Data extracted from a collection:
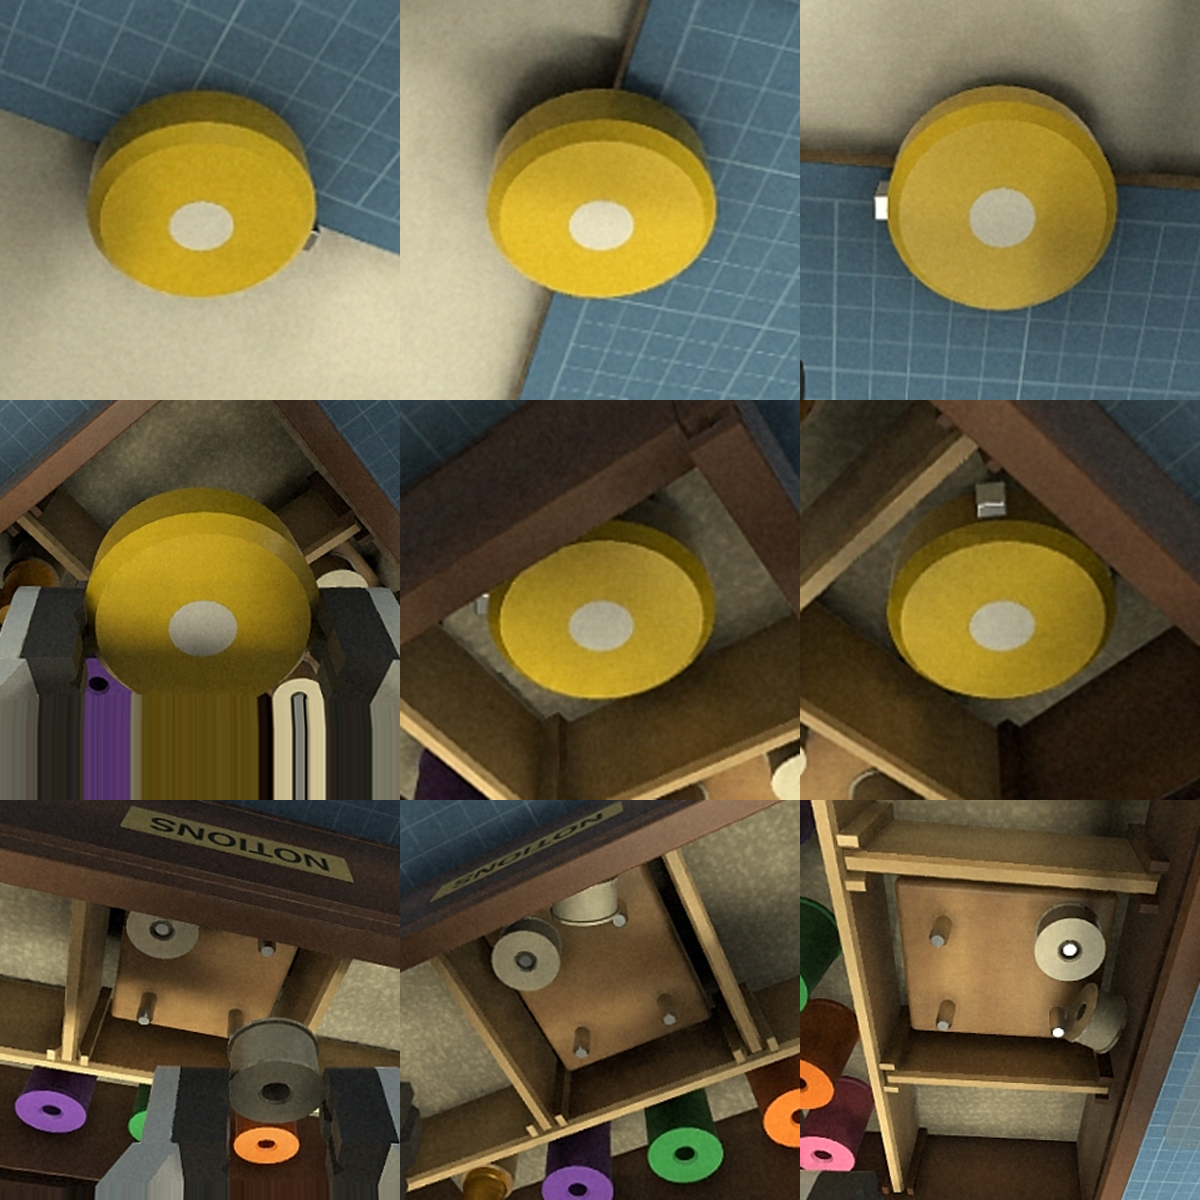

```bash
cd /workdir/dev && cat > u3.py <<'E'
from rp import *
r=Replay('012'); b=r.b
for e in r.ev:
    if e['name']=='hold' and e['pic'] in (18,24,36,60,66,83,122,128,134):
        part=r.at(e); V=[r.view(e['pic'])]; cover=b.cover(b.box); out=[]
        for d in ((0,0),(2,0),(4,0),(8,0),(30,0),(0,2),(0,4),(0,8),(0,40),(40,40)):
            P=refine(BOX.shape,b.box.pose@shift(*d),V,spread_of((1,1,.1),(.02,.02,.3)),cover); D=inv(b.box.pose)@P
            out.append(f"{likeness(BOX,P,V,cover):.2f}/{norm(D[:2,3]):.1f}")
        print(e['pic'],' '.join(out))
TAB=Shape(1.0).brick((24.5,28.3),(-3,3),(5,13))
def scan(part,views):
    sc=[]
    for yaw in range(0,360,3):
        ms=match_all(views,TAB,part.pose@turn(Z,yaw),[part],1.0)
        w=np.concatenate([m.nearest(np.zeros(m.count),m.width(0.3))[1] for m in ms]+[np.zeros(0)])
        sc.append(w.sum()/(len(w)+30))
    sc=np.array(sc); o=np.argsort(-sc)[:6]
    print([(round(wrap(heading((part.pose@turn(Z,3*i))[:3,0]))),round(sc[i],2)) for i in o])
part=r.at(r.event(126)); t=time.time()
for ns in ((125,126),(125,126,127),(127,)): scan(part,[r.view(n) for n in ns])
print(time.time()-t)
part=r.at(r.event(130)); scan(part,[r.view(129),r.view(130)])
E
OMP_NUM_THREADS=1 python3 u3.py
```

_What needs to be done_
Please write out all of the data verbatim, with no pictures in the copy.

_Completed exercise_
```bash
cd /workdir/dev && cat > u3.py <<'E'
from rp import *
r=Replay('012'); b=r.b
for e in r.ev:
    if e['name']=='hold' and e['pic'] in (18,24,36,60,66,83,122,128,134):
        part=r.at(e); V=[r.view(e['pic'])]; cover=b.cover(b.box); out=[]
        for d in ((0,0),(2,0),(4,0),(8,0),(30,0),(0,2),(0,4),(0,8),(0,40),(40,40)):
            P=refine(BOX.shape,b.box.pose@shift(*d),V,spread_of((1,1,.1),(.02,.02,.3)),cover); D=inv(b.box.pose)@P
            out.append(f"{likeness(BOX,P,V,cover):.2f}/{norm(D[:2,3]):.1f}")
        print(e['pic'],' '.join(out))
TAB=Shape(1.0).brick((24.5,28.3),(-3,3),(5,13))
def scan(part,views):
    sc=[]
    for yaw in range(0,360,3):
        ms=match_all(views,TAB,part.pose@turn(Z,yaw),[part],1.0)
        w=np.concatenate([m.nearest(np.zeros(m.count),m.width(0.3))[1] for m in ms]+[np.zeros(0)])
        sc.append(w.sum()/(len(w)+30))
    sc=np.array(sc); o=np.argsort(-sc)[:6]
    print([(round(wrap(heading((part.pose@turn(Z,3*i))[:3,0]))),round(sc[i],2)) for i in o])
part=r.at(r.event(126)); t=time.time()
for ns in ((125,126),(125,126,127),(127,)): scan(part,[r.view(n) for n in ns])
print(time.time()-t)
part=r.at(r.event(130)); scan(part,[r.view(129),r.view(130)])
E
OMP_NUM_THREADS=1 python3 u3.py
```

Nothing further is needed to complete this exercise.